From the 1880s onwards Piguenit’s paintings were reproduced in various publications, especially the Illustrated Sydney News . His highly praised In the Grose Valley, Blue Mountains (1882) was destroyed in the 1882 Garden Palace fire, together with the rest of the exhibits in that year’s Art Society exhibition, and is known only from an engraving by Charles Turner . The prize-winning monochrome Forest Life, Tasmania (1881) was issued as a photograph – taken by Thomas Boyd for presentation to subscribers in the Art Society’s 1882 art union – while photographs of his 'celebrated picture of Port Esperance, showing the islands of Faith, Hope and Charity’ (TMAG), then hanging in the Tasmanian Agent-General’s London office, accompanied the painting to the Grafton Galleries in 1890.

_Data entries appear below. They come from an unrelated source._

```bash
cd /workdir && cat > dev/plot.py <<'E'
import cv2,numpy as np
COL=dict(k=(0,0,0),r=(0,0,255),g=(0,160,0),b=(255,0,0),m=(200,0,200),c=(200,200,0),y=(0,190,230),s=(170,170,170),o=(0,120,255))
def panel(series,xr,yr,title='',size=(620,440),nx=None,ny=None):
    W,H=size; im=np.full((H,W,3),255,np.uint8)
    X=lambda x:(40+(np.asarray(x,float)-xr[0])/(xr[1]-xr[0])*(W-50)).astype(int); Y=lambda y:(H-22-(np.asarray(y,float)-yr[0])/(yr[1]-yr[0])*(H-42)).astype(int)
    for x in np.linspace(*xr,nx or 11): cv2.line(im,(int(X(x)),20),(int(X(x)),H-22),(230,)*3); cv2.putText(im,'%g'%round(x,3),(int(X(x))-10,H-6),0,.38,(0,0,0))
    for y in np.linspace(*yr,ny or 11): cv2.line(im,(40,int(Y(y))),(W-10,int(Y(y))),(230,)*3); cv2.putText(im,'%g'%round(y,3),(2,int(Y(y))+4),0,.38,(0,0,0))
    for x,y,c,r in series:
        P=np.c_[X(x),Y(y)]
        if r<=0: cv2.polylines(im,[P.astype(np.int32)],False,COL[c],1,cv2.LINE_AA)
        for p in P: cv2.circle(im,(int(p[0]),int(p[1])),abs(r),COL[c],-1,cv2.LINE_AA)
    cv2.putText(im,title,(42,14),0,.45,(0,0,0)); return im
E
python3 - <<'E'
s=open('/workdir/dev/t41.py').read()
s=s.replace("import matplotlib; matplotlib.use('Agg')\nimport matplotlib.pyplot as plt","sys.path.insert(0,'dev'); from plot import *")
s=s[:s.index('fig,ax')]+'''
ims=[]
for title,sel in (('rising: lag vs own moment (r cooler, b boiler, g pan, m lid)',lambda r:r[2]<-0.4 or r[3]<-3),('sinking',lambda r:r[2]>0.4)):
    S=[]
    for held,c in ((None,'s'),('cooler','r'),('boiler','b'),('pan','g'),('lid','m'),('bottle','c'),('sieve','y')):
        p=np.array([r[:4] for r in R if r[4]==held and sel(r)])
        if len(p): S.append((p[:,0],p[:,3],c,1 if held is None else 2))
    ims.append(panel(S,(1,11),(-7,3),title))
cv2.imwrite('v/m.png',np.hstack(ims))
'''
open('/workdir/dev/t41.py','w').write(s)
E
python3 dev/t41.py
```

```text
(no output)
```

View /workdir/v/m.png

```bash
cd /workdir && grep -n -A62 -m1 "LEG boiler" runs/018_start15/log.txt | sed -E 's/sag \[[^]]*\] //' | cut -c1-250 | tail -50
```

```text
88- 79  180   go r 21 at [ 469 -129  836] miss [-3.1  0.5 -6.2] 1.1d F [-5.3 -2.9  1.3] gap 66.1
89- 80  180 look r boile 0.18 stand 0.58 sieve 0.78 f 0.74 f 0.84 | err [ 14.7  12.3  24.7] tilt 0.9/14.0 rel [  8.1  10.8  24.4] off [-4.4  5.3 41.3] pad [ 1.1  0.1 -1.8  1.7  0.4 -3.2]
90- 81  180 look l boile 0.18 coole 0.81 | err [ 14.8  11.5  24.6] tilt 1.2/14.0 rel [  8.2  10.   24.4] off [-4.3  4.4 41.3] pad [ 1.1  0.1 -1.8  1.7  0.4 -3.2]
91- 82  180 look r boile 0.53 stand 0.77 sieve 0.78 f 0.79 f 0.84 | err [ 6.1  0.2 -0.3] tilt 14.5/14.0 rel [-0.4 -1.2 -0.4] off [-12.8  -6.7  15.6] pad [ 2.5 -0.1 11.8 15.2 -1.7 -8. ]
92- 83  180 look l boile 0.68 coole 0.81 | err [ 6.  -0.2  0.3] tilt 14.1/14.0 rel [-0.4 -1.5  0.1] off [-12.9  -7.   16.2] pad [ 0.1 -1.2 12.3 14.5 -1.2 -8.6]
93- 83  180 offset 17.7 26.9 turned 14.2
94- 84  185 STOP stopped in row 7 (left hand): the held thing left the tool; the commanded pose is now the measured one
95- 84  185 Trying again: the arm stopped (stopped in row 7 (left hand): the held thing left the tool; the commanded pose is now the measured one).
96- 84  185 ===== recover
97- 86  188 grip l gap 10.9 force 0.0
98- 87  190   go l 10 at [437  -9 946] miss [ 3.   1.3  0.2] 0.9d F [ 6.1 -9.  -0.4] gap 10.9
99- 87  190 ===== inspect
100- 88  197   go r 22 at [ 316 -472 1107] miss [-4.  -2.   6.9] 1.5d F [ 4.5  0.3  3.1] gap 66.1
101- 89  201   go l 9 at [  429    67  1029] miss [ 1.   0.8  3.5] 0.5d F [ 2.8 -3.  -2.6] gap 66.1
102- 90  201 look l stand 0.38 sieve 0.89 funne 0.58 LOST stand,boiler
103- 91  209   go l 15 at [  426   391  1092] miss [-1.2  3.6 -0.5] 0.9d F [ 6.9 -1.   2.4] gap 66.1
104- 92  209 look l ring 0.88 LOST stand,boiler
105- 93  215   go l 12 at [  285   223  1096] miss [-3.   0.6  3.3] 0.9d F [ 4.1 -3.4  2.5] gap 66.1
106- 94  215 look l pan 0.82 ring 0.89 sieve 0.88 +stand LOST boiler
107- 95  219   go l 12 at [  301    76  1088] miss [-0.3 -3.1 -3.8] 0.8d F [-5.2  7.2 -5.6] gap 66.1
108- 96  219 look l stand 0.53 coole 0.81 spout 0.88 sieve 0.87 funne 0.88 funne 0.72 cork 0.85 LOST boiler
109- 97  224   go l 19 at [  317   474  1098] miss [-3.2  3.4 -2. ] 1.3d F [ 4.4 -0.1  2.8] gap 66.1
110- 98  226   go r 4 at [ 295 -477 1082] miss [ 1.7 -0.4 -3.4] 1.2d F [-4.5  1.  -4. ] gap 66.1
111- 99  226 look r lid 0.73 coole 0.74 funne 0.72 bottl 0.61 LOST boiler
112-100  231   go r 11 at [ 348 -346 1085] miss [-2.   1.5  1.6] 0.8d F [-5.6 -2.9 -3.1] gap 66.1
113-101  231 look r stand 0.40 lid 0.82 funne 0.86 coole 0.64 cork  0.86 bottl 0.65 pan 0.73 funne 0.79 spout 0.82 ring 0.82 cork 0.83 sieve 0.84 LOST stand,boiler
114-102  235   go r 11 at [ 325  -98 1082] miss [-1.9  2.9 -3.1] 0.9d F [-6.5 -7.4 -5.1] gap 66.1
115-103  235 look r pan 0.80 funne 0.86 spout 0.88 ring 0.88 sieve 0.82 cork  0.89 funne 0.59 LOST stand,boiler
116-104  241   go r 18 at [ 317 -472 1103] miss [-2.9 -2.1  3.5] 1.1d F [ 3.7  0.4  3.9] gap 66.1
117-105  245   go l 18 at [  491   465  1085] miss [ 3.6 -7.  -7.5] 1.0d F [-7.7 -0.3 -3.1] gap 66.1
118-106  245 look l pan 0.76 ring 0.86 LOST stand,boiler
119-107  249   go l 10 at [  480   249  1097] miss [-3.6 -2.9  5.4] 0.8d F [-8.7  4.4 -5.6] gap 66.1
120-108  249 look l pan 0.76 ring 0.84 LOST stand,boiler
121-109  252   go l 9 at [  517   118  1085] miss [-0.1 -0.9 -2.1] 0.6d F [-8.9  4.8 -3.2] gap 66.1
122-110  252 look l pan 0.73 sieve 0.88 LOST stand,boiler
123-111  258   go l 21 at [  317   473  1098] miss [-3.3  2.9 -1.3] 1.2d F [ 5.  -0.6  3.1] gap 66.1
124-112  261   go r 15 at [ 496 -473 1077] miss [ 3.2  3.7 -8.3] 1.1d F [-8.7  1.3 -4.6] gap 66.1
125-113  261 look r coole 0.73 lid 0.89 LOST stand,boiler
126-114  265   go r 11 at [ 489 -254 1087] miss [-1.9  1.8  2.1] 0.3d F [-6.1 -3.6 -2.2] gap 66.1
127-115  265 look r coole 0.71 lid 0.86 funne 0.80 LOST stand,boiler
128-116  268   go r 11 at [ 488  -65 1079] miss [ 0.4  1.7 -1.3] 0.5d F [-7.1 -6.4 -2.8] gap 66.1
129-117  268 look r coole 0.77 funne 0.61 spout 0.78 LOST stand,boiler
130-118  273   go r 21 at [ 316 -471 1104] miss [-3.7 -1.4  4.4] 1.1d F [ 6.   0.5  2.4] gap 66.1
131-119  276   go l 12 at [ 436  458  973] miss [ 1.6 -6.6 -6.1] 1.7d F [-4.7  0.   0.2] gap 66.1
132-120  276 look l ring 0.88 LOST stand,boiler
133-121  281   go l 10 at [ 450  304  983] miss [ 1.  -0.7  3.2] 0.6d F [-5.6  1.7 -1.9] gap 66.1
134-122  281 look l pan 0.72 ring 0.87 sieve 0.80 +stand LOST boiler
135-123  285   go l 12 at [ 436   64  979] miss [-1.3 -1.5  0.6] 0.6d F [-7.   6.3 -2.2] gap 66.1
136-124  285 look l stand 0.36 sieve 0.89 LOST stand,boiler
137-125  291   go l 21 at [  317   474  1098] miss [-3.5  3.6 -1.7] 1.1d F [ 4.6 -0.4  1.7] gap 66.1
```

In 1875 Piguenit had been the first Australian artist to have work purchased by public subscription for the proposed National Art Gallery of New South Wales ( Mount Olympus, Lake St. Clair, Tasmania ). The Tasmanian government purchased six of his paintings of the Western Highlands in 1887 and many others were subsequently acquired or gifted to hang in the Tasmanian Museum and Art Gallery. His Mount Kosciusko, and the Valley of the Upper Murray (1883) 'was considered to be of such merit that it was purchased by the [Art Society’s] committee for 25 guineas and will be produced by photography for presentation at the next Art Union’. In 1902 he was commissioned (for a total of £200) to paint Mount Kosciusko for the Art Gallery of New South Wales – one of Piguenit’s few major subjects without water in the foreground.
His passion for planes of translucent, reflective water under dramatic skies is epitomised in his Flood in the Darling, 1890 (AGNSW, exhibited 1895), another version of 'Out West’. During the Flood of 1890, the Gunda Booka Range , winner of Richard Wynne’s inaugural 1890-91 prize for the best landscape in oils of New South Wales scenery as judged by the trustees of the gallery from entries in the Art Society’s eleventh annual exhibition. When the Wynne Prize was reconstituted under broader rules at the Art Gallery of New South Wales in 1897, Piguenit won it in 1901 for A Thunderstorm on the Darling .
On 17 July 1914 at Saintonge, the Randalls’ Hunter’s Hill home on the Lane Cove River where he had lived for many years, Piguenit died from complications following appendicitis. He was buried in the Field of Mars Cemetery. It has been reported that his will stipulated that all his unsold works were to be destroyed, but no mention of this appears in the official copy.